Six years later, they decided to move back to San Jose to be near their parents as they started their own family (they now have 2 children). While looking for a job, Hosseini went back to writing short stories, and one day saw a news report on television about the Taliban outlawing kite flying, an activity that had been a big part of his early childhood. With a surge of pre-Soviet and pre-Taliban memories, he sat down at the computer, and in 12 hours had written a short story called “The Kite Runner.” The New Yorker, Atlantic Monthly, and Esquire rejected it. He put the story away and found a job.

But when his father-in-law convinced him the only flaw with the story was that it wasn’t long enough, he began to turn it into a novel. It took him about a year to finish (although he continues to edit it to this day, including changes he made yesterday to a portion he read at the lecture!). He hired an agent, and it was published by Riverhead a year later in June 2003.

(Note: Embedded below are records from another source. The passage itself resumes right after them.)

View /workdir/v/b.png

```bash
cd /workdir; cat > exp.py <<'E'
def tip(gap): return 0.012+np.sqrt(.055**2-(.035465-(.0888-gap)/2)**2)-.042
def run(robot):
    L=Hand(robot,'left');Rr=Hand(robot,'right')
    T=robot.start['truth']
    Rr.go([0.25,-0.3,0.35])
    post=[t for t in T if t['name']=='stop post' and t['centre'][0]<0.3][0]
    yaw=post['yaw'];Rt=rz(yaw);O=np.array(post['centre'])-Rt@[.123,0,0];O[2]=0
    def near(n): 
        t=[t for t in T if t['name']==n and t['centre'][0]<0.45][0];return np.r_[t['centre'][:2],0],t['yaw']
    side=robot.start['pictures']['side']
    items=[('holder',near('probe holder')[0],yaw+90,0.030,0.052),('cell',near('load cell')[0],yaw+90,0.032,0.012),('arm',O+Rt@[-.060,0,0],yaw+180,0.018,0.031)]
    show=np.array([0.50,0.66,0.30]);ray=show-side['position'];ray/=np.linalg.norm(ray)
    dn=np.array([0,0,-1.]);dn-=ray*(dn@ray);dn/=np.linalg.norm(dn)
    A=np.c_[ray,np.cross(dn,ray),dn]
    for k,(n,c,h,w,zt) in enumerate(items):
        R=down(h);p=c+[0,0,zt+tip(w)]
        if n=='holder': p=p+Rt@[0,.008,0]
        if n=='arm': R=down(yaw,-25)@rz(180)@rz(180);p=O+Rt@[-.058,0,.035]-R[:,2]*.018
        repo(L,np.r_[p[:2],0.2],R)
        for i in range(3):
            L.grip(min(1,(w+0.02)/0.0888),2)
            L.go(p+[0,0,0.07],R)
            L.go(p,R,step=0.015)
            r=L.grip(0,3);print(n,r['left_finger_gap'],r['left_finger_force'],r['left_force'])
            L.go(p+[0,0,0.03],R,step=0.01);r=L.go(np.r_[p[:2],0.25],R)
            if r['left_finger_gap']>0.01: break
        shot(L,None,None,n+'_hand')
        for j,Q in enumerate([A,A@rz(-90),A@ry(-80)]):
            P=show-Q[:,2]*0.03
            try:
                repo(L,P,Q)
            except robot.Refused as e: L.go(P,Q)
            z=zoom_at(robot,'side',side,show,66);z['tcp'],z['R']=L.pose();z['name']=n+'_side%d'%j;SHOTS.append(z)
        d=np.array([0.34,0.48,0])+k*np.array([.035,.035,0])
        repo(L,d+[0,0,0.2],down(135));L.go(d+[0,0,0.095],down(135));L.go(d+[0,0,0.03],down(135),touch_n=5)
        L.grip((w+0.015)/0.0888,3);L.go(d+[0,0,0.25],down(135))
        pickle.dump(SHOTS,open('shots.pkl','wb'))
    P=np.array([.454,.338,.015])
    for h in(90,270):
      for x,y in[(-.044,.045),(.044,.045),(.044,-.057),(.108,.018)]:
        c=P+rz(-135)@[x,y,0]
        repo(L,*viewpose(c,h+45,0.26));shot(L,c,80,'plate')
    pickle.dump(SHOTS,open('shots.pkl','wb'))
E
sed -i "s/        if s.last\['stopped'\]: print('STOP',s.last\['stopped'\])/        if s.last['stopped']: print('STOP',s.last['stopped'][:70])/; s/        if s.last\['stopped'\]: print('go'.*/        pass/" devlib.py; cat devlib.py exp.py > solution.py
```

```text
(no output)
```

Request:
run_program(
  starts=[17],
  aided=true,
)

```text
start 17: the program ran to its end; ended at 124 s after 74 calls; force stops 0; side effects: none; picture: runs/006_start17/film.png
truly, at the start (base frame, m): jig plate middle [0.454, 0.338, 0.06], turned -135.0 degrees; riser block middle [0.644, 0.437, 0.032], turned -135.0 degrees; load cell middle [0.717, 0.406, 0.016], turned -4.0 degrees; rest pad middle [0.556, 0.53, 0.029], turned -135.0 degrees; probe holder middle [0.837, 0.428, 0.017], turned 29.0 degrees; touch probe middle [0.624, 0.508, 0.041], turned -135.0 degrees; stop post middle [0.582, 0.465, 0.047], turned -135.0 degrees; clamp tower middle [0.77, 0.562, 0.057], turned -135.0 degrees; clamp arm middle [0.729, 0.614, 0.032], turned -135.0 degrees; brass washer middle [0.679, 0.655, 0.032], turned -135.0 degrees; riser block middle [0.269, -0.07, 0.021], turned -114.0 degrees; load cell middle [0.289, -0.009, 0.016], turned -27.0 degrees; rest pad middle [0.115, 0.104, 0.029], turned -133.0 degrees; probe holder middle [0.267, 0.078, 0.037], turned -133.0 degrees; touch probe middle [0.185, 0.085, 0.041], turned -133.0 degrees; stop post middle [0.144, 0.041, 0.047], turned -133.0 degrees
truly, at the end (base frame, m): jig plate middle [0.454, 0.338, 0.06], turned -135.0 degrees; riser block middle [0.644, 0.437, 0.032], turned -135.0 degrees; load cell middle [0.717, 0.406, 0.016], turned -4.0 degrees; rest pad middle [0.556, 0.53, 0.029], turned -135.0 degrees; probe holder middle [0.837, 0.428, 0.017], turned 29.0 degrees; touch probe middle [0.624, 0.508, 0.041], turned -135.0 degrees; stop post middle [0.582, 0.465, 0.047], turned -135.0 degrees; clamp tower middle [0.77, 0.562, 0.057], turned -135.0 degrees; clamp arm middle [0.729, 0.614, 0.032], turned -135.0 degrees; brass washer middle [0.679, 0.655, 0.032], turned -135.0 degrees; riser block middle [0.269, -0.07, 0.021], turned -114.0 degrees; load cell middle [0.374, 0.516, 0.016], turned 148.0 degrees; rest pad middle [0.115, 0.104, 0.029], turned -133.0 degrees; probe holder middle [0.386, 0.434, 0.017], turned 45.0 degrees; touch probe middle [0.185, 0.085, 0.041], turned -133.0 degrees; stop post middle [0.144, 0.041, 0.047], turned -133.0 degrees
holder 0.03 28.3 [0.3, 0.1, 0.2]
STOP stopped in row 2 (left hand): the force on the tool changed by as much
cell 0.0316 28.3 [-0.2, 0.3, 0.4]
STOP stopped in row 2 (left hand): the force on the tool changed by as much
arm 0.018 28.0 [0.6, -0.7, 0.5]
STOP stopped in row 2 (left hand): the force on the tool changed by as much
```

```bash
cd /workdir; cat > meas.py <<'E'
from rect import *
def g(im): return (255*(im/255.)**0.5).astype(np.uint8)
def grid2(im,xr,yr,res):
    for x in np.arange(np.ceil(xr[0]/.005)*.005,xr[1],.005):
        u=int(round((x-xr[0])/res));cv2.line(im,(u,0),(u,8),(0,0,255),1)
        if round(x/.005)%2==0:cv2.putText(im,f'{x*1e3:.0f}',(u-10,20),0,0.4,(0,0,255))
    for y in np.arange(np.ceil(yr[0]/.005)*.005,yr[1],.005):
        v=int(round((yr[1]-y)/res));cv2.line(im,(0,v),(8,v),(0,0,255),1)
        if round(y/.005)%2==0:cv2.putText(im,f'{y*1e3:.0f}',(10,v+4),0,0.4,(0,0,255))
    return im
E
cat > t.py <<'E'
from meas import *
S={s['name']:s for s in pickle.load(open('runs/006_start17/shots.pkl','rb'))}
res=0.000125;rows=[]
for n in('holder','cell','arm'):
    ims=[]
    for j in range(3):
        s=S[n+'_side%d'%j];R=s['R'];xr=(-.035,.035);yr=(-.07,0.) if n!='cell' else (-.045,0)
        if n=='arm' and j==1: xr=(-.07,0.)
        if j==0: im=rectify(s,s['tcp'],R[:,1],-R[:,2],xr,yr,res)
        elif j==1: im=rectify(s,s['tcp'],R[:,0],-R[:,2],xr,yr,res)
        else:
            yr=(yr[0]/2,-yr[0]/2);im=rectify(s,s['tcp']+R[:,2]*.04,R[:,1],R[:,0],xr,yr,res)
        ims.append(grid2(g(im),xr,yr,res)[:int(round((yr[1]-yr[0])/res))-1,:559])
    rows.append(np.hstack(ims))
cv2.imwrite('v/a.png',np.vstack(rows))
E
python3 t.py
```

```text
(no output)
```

At the conclusion of the lecture, the facilitator opened the floor for questions. Hosseini took time to answer about a dozen. Was it his intent for the novel to put a human face on geopolitical events? (He’d like to pretend it was, but, no, it was a happy accident, he was just telling a story that he had to tell.) Why did he make the character Assef half German? (It wasn’t a political statement, he just based the character—loosely!—on a half-German bully from his childhood.) How has American culture influenced his writing? (He considers himself an Afghani in exile, but he’s a US citizen and has lived here for 25 years, and he believes readers have rightly discovered Judeo-Christian themes in his book—like forgiveness and redemption—that are not necessarily common to Afghani culture.) Does he consider himself religious? (He identifies culturally with Islam, though he does not practice it, but he can see himself becoming “more spiritual” as he gets older.)

Besides the interesting stories he told, I appreciated his genuine manner. He said he is still stunned by the response to his novel, and he seemed moved by the large number of people who had come to hear him speak. He spent the whole day at Villanova, doing a book signing in the morning, the lecture in the evening, and having dinner with the literature students.

He is currently working on a second novel, due out in 2007, about two women in Afghanistan living under Taliban rule.